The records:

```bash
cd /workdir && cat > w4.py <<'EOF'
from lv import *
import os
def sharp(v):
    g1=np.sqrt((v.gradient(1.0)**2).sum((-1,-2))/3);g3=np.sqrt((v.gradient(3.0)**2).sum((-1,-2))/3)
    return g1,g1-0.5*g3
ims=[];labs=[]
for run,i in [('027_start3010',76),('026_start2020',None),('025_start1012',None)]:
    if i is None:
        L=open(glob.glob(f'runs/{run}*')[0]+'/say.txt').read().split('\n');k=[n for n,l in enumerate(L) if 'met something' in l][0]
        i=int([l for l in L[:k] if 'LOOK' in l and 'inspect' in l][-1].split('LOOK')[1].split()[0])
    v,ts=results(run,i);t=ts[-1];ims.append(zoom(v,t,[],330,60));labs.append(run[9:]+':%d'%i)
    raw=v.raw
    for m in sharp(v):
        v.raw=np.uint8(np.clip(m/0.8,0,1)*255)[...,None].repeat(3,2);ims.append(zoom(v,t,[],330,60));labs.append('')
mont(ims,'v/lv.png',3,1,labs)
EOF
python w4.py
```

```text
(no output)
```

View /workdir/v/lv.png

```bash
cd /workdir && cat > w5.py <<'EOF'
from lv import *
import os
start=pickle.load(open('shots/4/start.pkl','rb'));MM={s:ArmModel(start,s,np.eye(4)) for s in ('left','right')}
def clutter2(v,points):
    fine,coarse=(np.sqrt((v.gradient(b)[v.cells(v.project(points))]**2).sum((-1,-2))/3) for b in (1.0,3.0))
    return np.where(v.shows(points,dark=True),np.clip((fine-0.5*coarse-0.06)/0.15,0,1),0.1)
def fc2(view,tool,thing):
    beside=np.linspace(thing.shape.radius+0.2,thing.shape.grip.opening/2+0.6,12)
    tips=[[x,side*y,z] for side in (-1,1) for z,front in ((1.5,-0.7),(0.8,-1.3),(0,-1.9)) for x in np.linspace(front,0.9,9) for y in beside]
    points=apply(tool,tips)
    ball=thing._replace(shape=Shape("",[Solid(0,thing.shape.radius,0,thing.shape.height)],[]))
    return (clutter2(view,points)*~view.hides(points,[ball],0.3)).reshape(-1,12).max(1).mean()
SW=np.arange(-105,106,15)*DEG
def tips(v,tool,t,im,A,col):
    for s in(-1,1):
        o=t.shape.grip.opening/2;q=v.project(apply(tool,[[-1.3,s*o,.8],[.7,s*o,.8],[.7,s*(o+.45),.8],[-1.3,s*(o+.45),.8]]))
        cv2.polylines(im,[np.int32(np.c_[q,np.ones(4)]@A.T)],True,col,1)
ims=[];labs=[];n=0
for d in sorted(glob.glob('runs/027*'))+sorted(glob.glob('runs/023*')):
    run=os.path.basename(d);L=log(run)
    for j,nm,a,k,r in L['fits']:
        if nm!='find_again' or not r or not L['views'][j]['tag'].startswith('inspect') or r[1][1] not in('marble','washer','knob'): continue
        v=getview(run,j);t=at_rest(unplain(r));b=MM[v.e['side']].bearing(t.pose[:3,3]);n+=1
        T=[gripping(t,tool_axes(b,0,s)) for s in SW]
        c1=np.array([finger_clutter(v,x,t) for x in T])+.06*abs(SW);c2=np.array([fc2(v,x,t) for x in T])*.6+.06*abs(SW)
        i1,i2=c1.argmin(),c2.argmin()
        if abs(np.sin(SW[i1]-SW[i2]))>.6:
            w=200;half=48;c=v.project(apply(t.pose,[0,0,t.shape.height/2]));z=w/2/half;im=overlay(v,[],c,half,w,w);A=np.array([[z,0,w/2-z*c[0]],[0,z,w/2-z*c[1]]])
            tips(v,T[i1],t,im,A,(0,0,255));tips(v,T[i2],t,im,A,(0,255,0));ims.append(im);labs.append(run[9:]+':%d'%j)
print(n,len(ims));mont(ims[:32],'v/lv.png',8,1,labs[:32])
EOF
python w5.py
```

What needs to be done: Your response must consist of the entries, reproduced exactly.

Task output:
```bash
cd /workdir && cat > w4.py <<'EOF'
from lv import *
import os
def sharp(v):
    g1=np.sqrt((v.gradient(1.0)**2).sum((-1,-2))/3);g3=np.sqrt((v.gradient(3.0)**2).sum((-1,-2))/3)
    return g1,g1-0.5*g3
ims=[];labs=[]
for run,i in [('027_start3010',76),('026_start2020',None),('025_start1012',None)]:
    if i is None:
        L=open(glob.glob(f'runs/{run}*')[0]+'/say.txt').read().split('\n');k=[n for n,l in enumerate(L) if 'met something' in l][0]
        i=int([l for l in L[:k] if 'LOOK' in l and 'inspect' in l][-1].split('LOOK')[1].split()[0])
    v,ts=results(run,i);t=ts[-1];ims.append(zoom(v,t,[],330,60));labs.append(run[9:]+':%d'%i)
    raw=v.raw
    for m in sharp(v):
        v.raw=np.uint8(np.clip(m/0.8,0,1)*255)[...,None].repeat(3,2);ims.append(zoom(v,t,[],330,60));labs.append('')
mont(ims,'v/lv.png',3,1,labs)
EOF
python w4.py
```

```text
(no output)
```

View /workdir/v/lv.png

```bash
cd /workdir && cat > w5.py <<'EOF'
from lv import *
import os
start=pickle.load(open('shots/4/start.pkl','rb'));MM={s:ArmModel(start,s,np.eye(4)) for s in ('left','right')}
def clutter2(v,points):
    fine,coarse=(np.sqrt((v.gradient(b)[v.cells(v.project(points))]**2).sum((-1,-2))/3) for b in (1.0,3.0))
    return np.where(v.shows(points,dark=True),np.clip((fine-0.5*coarse-0.06)/0.15,0,1),0.1)
def fc2(view,tool,thing):
    beside=np.linspace(thing.shape.radius+0.2,thing.shape.grip.opening/2+0.6,12)
    tips=[[x,side*y,z] for side in (-1,1) for z,front in ((1.5,-0.7),(0.8,-1.3),(0,-1.9)) for x in np.linspace(front,0.9,9) for y in beside]
    points=apply(tool,tips)
    ball=thing._replace(shape=Shape("",[Solid(0,thing.shape.radius,0,thing.shape.height)],[]))
    return (clutter2(view,points)*~view.hides(points,[ball],0.3)).reshape(-1,12).max(1).mean()
SW=np.arange(-105,106,15)*DEG
def tips(v,tool,t,im,A,col):
    for s in(-1,1):
        o=t.shape.grip.opening/2;q=v.project(apply(tool,[[-1.3,s*o,.8],[.7,s*o,.8],[.7,s*(o+.45),.8],[-1.3,s*(o+.45),.8]]))
        cv2.polylines(im,[np.int32(np.c_[q,np.ones(4)]@A.T)],True,col,1)
ims=[];labs=[];n=0
for d in sorted(glob.glob('runs/027*'))+sorted(glob.glob('runs/023*')):
    run=os.path.basename(d);L=log(run)
    for j,nm,a,k,r in L['fits']:
        if nm!='find_again' or not r or not L['views'][j]['tag'].startswith('inspect') or r[1][1] not in('marble','washer','knob'): continue
        v=getview(run,j);t=at_rest(unplain(r));b=MM[v.e['side']].bearing(t.pose[:3,3]);n+=1
        T=[gripping(t,tool_axes(b,0,s)) for s in SW]
        c1=np.array([finger_clutter(v,x,t) for x in T])+.06*abs(SW);c2=np.array([fc2(v,x,t) for x in T])*.6+.06*abs(SW)
        i1,i2=c1.argmin(),c2.argmin()
        if abs(np.sin(SW[i1]-SW[i2]))>.6:
            w=200;half=48;c=v.project(apply(t.pose,[0,0,t.shape.height/2]));z=w/2/half;im=overlay(v,[],c,half,w,w);A=np.array([[z,0,w/2-z*c[0]],[0,z,w/2-z*c[1]]])
            tips(v,T[i1],t,im,A,(0,0,255));tips(v,T[i2],t,im,A,(0,255,0));ims.append(im);labs.append(run[9:]+':%d'%j)
print(n,len(ims));mont(ims[:32],'v/lv.png',8,1,labs[:32])
EOF
python w5.py
```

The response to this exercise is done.